Toutefois, la Chine n’est pas la seule à essayer d’exploiter l’incroyable potentiel de croissance de l’Afrique. Un large éventail d’investisseurs détient désormais une participation dans l’avenir du continent. Mais comme le souligne le Forum économique mondial, « des difficultés persistent, notamment le terrorisme et les menaces pour la sécurité, ainsi qu’une faible productivité des secteurs agricoles et le chômage très élevé chez les jeunes. »

De manière paradoxale, à cause de la gouvernance encore fragile qui y est exercée, les zones riches en ressources n’ont jamais été correctement exploitées sur ce continent. Avec des investisseurs qui tirent désormais parti du potentiel de croissance de l’Afrique, comment la transition se passera-t-elle pour la population ? Le Forum économique mondial constate que 60 % de la main-d’œuvre du continent exerce un métier agricole, alors que l’agriculture représente moins d’un quart des exportations. Le niveau de production alimentaire africaine a légèrement augmenté ces dernières années, mais sans une transformation agricole majeure, le continent aura du mal à répondre aux exigences d’une population grandissante. Par ailleurs, « l’Afrique dispose de la population jeune la plus nombreuse de tous les continents, et beaucoup de pays africains ont des difficultés à créer des emplois pour les effectifs croissants de jeunes qui arrivent sur le marché du travail. »

Lorsqu’une économie présente un tel déséquilibre, les besoins en éducation et en santé sont souvent plus urgents que les projets d’infrastructures à plusieurs milliards de dollars qui satisfont les ambitions d’investisseurs internationaux. Les ressources de l’Afrique ont toujours été incroyablement riches. Sans cesse, l’abondance a été à portée de main dans nombre de ses pays, souvent juste sous la terre sous la forme de produits de base. Il semble inévitable que l’Afrique continue à se moderniser, à croître, à se développer et à prendre plus de place sur la scène mondiale, mais il reste à savoir si cette croissance mènera réellement à plus de prospérité et d’opportunités pour sa population. Si les projections de croissance démographique se confirment, des milliards de gens dépendront des décisions prises aujourd’hui, décisions qui s’intéressent plus aux profits qu’aux individus. L’histoire de l’Afrique laisse supposer que le salut attendu des projets d’infrastructures localisés et de la technologie ne procurera pas la libération si nécessaire.

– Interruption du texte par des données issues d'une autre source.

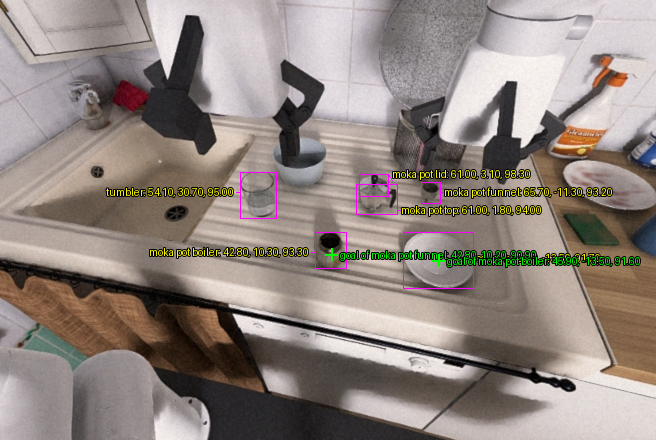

La cupidité de quelques-uns en Afrique, et de toutes les nations qui ont longtemps cherché à exploiter ses richesses, reste l’un des principaux problèmes du continent. À cet égard, l’Afrique n’est pas la seule, bien entendu. Cette cupidité finira par mener toutes les nations à une confrontation avec le Créateur. Un monde globalisé, axé sur lui-même, est évoqué dans le dernier livre prophétique de la Bible. Nous y apprenons que la délivrance viendra, non pas du commerce mondial de marchandises (voir Apocalypse 18), mais de l’instauration d’un ordre mondial profondément soucieux du bien à apporter à chaque être humain.